Reinsurance renewal ‘will top 15%’
Australian insurers should expect rate increases at the June 30 reinsurance renewals period that are above the 15% experienced in 2010 and 2009, Munich Re has warned.
In an interview with The Australian Financial Review, Ludger Arnoldussen, the Munich Re board director responsible for Asia-Pacific and Africa, says increases for the past two years were around 15%, “and those were for small losses”.
“These recent losses are significantly larger, so I think there is potential for more.”
He says the number of natural catastrophes in Australia has more than tripled since 1980, and recent events have led to an “unusual focus on Australia at the moment”. As well as the large catastrophes, Dr Arnoldussen says there has also been an increase in small weather events.
He says the increased frequency of severe weather across Australia has prompted a closer analysis of Munich Re’s local operations.
“There’s more focus on the profitability of the Australian natural catastrophe business,” he says. “While Australia might diversify a reinsurer’s risk position, it also costs a lot of money.”

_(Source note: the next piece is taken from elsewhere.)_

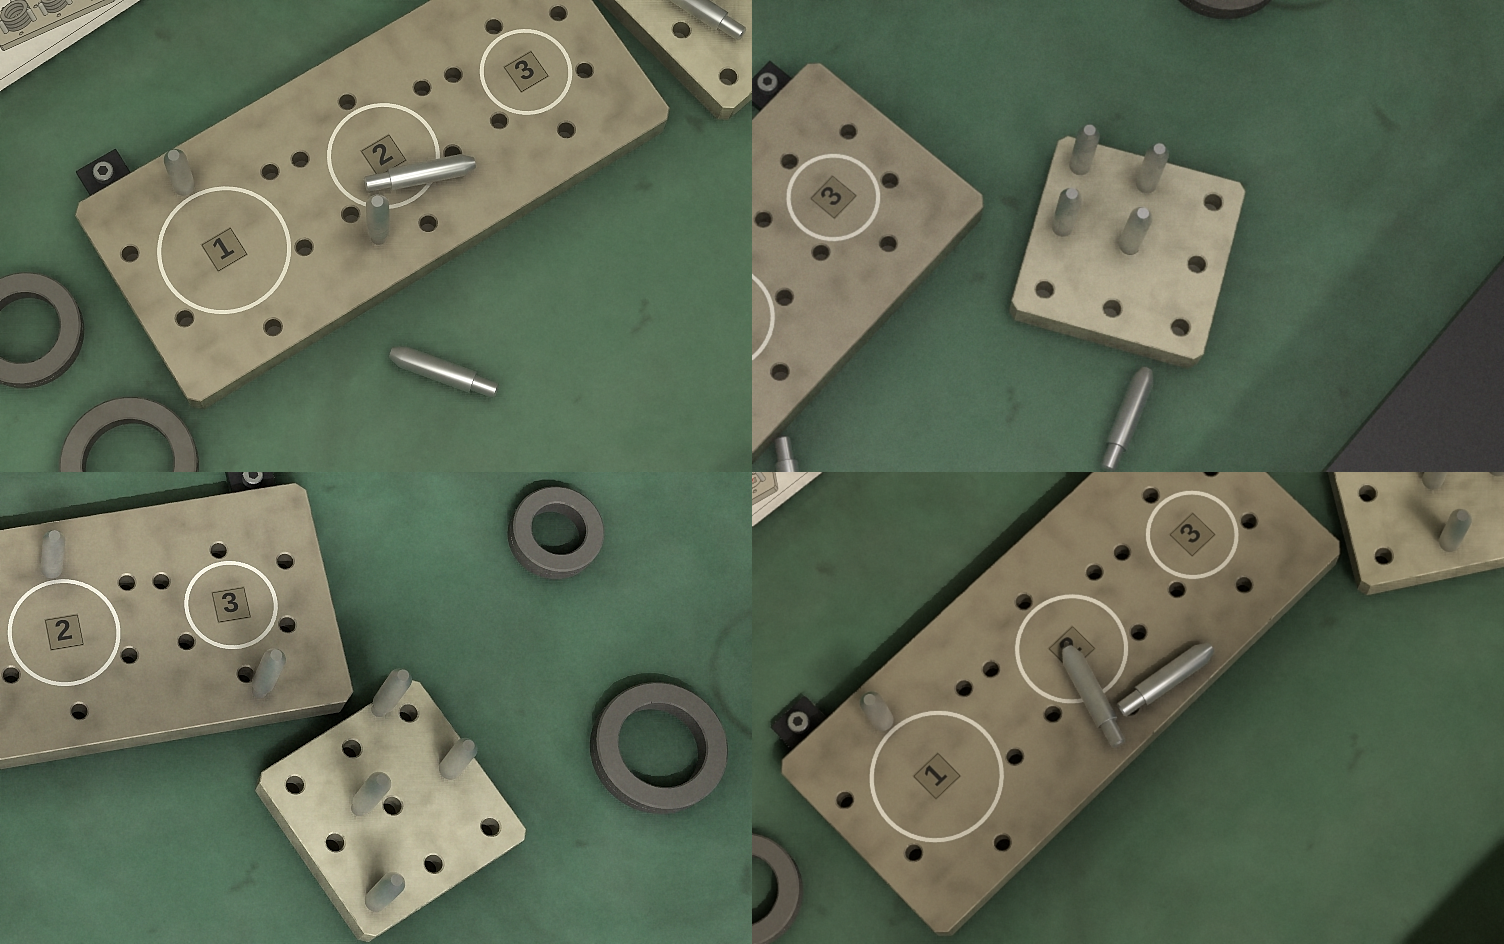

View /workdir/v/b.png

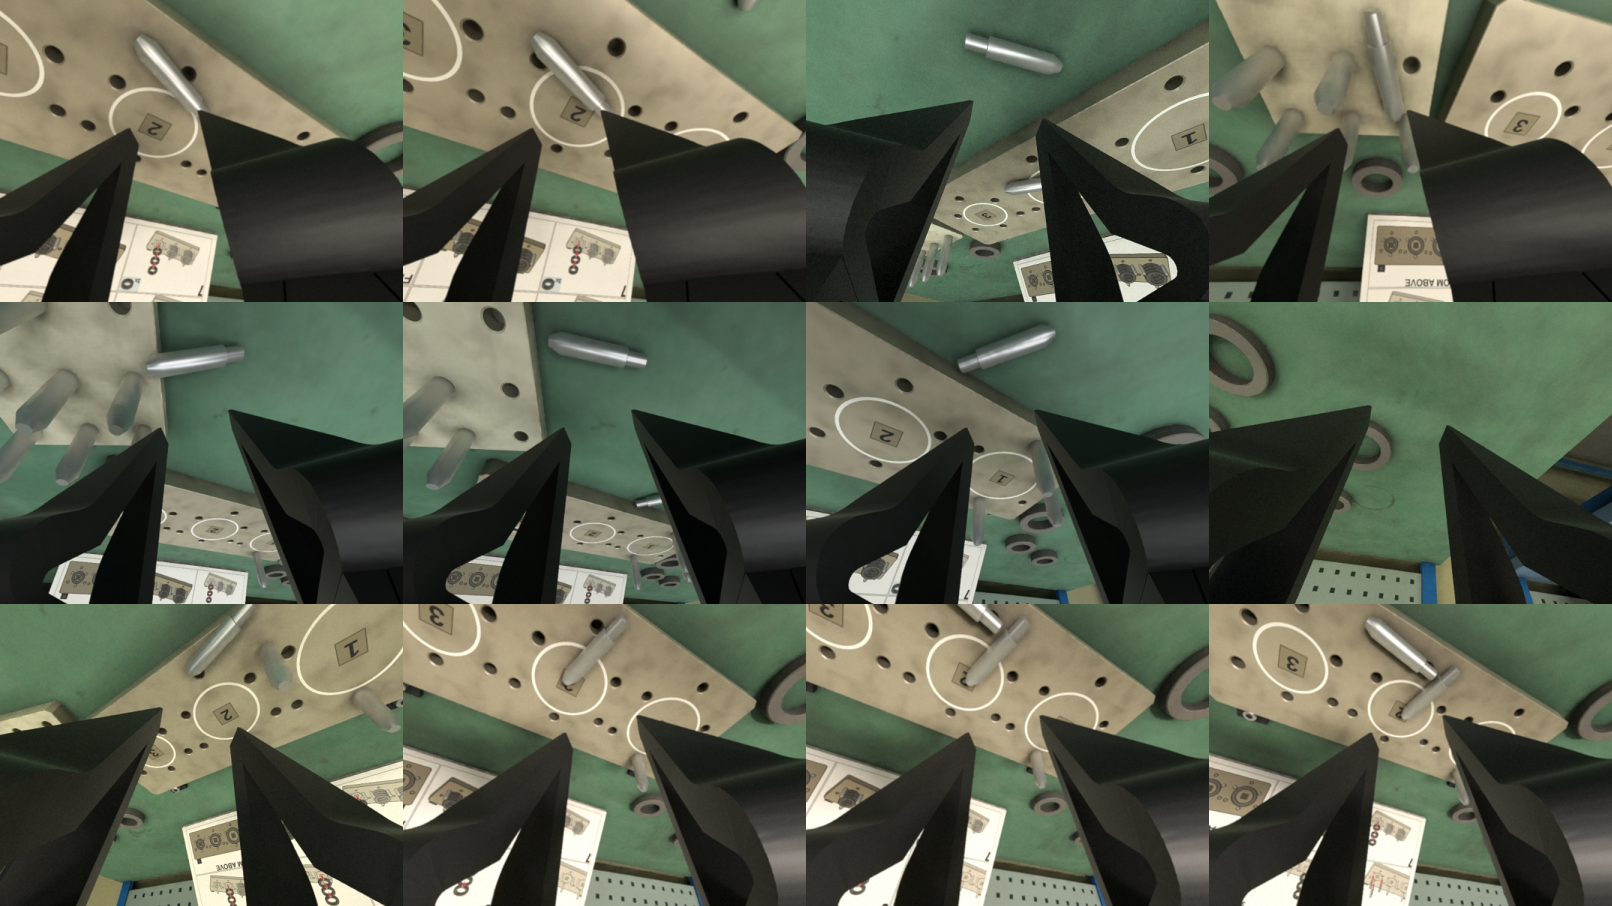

Swiss Re has also confirmed it will be “carefully analysing” the catastrophes, which could lead to a review of its modelling assumptions.
Mike Mitchell, MD and Chief Property Underwriter for Swiss Re Asia, told insuranceNEWS.com.au that significant events like the recent natural catastrophes in Australia “provide opportunities to review hard data to verify or adjust these modelling assumptions. We will be carefully analysing these latest losses to establish whether our assumptions need to be updated.”
However, ratings agency Moody’s says that globally, reinsurance pricing will remain soft as the catastrophes have not led to a significant fall or rise in either the supply of, or demand for, reinsurance.
Moody’s VP and Senior Credit Officer James Eck says the catastrophe events in Australia and NZ “will likely drive regional pricing higher during the renewal period, [but] such localised pockets of strength will not be enough to offset the pricing declines experienced in other peak catastrophe risk zones, such as US areas vulnerable to hurricanes and earthquake, as well as in most casualty reinsurance lines.
“Because Australian primary insurers have heavily reinsured their risks, and the floods and Cyclone Yasi constitute as many as five separate loss events within their reinsurance treaties, global reinsurers are likely to bear a significant proportion of the overall insured losses.”
He says some of the largest loss estimates so far from the floods lay with large, globally diversified reinsurers including Munich Re, Hannover Re, XL Group, Partner Re and Transatlantic Holdings.
In the case of Partner Re and Flagstone Reinsurance, Moody’s notes that the number and cost of events in 2010 triggered their aggregate reinsurance covers, resulting in additional losses.
But Mr Eck concludes that while the catastrophes will impact on the earnings of reinsurers, they will not affect their capital bases.